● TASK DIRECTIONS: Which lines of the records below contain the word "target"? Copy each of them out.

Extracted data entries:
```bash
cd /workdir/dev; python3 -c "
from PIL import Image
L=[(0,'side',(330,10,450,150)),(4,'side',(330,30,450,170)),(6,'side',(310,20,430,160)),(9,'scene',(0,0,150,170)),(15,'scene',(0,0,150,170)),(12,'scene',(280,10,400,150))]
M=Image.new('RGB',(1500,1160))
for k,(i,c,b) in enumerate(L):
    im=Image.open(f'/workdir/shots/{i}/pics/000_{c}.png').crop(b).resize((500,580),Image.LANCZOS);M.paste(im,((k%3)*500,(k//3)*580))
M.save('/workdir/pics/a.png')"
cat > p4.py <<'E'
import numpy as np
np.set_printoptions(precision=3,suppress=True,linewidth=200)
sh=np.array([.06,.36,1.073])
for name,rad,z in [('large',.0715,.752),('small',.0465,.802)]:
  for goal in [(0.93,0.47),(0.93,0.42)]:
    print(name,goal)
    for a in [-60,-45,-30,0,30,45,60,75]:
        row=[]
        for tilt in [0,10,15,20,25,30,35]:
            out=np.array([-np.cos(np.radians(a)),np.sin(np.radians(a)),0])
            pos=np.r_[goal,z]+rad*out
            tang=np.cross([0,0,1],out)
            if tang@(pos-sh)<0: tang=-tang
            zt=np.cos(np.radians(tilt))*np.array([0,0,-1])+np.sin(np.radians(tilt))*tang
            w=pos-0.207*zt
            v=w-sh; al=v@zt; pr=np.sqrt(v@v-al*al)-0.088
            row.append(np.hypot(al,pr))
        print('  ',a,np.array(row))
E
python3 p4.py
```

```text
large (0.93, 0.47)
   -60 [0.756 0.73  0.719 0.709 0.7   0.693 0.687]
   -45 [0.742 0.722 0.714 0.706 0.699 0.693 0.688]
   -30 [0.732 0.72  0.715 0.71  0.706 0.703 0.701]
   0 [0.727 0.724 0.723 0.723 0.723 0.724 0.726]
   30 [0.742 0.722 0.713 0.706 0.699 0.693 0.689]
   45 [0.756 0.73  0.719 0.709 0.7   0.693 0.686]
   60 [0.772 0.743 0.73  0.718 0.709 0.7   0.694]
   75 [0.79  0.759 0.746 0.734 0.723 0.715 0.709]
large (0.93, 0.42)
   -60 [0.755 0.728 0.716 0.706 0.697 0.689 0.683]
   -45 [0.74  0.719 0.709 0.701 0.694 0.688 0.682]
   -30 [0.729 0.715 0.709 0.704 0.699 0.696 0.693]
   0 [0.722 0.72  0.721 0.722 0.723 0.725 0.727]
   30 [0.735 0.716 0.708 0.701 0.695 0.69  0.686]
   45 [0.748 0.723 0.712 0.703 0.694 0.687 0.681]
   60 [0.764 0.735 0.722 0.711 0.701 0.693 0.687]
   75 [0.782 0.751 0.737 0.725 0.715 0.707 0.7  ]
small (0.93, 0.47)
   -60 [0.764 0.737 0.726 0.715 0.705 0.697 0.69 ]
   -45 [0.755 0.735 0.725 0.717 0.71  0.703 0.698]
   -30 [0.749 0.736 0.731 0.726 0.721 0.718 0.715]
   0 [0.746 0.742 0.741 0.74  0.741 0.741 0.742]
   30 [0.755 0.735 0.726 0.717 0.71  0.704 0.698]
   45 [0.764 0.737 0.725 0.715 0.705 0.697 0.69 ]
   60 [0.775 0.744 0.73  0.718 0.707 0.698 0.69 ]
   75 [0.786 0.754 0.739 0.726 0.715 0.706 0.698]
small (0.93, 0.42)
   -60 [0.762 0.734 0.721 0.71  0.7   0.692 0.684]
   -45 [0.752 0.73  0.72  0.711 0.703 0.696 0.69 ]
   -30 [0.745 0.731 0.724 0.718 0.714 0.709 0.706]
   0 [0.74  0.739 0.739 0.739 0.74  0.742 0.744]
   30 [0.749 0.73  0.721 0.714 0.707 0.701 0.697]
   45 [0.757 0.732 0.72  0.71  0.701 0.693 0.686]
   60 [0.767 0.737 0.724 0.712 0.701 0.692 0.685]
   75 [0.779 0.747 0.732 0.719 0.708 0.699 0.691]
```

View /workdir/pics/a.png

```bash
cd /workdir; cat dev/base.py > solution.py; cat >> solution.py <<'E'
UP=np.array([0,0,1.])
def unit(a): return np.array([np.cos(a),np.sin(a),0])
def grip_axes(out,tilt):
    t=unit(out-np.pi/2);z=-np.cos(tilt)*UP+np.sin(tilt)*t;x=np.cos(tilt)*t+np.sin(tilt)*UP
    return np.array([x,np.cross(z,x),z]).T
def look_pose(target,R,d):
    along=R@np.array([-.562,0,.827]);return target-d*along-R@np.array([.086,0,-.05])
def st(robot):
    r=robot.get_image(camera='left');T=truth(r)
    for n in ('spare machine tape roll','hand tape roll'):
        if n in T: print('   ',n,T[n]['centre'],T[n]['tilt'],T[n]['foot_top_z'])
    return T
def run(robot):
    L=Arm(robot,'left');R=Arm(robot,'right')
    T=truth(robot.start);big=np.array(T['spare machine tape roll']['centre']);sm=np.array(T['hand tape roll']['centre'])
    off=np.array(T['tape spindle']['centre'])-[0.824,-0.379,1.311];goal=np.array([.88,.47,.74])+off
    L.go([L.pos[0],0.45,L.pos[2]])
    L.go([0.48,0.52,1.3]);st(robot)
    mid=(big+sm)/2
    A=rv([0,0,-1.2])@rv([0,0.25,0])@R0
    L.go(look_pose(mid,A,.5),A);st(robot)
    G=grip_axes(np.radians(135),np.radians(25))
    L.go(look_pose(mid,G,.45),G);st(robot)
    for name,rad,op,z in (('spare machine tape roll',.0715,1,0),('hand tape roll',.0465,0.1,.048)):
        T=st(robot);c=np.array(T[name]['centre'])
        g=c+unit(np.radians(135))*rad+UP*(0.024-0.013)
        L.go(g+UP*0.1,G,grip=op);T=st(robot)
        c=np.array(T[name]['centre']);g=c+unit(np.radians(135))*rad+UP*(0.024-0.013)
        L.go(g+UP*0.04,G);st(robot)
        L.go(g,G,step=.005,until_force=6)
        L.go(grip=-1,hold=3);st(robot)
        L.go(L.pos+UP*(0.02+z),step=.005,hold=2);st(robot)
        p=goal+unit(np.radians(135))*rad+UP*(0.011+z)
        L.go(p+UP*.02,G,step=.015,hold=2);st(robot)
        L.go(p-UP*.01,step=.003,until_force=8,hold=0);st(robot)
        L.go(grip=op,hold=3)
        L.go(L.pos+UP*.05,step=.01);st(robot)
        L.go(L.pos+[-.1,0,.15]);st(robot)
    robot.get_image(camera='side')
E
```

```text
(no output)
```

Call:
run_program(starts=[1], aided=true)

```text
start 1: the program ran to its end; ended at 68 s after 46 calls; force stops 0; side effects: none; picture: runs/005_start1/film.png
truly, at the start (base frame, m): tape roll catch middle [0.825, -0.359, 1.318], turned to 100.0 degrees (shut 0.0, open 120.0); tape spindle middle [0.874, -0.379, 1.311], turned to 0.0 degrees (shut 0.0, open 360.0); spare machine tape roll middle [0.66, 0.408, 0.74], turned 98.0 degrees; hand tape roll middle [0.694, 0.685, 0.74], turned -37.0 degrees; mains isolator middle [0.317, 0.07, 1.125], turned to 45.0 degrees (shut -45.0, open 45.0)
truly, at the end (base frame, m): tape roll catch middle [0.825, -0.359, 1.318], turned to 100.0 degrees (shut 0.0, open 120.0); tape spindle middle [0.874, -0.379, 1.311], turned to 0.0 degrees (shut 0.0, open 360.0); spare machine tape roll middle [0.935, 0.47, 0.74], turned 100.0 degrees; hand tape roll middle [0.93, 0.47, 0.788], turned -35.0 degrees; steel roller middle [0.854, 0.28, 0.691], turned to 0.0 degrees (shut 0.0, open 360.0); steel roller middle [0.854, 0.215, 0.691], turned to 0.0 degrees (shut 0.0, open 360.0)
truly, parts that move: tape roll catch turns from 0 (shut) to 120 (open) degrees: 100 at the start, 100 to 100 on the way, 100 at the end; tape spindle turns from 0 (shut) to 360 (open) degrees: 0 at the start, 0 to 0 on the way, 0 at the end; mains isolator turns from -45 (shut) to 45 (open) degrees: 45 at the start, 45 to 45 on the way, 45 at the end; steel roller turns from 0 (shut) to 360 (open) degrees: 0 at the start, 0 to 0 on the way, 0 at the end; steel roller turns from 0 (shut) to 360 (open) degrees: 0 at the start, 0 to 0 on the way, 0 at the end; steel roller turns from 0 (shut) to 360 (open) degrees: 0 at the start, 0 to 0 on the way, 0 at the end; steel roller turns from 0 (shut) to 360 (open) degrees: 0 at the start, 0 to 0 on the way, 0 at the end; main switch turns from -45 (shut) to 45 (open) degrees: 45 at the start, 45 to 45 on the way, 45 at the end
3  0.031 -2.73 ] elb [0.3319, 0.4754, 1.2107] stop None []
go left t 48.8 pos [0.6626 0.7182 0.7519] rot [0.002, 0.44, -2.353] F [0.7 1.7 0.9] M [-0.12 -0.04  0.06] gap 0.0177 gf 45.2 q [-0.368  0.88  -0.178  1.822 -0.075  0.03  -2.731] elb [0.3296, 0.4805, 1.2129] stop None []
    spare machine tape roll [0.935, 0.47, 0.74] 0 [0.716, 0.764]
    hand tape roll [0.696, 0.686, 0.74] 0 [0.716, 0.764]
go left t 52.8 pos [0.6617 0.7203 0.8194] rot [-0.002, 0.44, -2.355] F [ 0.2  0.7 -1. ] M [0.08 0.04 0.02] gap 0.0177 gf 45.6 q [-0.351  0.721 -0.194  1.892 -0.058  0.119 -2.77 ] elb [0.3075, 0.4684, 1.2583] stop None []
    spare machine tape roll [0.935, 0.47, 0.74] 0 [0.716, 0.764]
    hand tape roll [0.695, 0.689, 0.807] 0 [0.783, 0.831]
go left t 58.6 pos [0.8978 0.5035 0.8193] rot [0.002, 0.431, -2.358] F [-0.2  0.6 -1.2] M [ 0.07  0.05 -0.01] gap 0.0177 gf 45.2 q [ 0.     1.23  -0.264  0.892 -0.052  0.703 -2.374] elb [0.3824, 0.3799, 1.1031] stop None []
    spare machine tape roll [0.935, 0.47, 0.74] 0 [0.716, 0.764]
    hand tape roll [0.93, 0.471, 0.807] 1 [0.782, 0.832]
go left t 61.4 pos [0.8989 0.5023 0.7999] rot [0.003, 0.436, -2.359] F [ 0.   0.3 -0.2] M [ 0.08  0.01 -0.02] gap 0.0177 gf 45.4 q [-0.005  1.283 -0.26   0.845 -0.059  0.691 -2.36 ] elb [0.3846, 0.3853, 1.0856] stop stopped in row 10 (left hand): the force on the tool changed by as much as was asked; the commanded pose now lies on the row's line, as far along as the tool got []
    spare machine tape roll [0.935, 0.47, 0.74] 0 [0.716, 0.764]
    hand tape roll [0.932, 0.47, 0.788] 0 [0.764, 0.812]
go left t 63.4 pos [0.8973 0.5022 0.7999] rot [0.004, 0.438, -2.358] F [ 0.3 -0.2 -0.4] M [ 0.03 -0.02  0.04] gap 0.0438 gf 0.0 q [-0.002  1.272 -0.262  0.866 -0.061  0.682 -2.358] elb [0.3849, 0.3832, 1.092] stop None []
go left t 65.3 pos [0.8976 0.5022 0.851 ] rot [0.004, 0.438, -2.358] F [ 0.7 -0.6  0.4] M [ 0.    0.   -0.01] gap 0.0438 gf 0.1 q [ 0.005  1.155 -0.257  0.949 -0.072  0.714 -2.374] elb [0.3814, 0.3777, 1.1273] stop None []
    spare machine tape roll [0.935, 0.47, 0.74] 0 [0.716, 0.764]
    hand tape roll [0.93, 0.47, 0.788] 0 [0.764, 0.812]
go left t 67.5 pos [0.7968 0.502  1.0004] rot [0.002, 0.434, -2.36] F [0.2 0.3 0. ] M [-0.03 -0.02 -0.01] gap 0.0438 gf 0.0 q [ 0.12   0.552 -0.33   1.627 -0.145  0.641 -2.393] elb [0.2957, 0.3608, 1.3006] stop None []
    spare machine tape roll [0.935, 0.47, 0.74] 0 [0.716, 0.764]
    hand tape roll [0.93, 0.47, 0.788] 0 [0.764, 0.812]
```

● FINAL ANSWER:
def look_pose(target,R,d):
    along=R@np.array([-.562,0,.827]);return target-d*along-R@np.array([.086,0,-.05])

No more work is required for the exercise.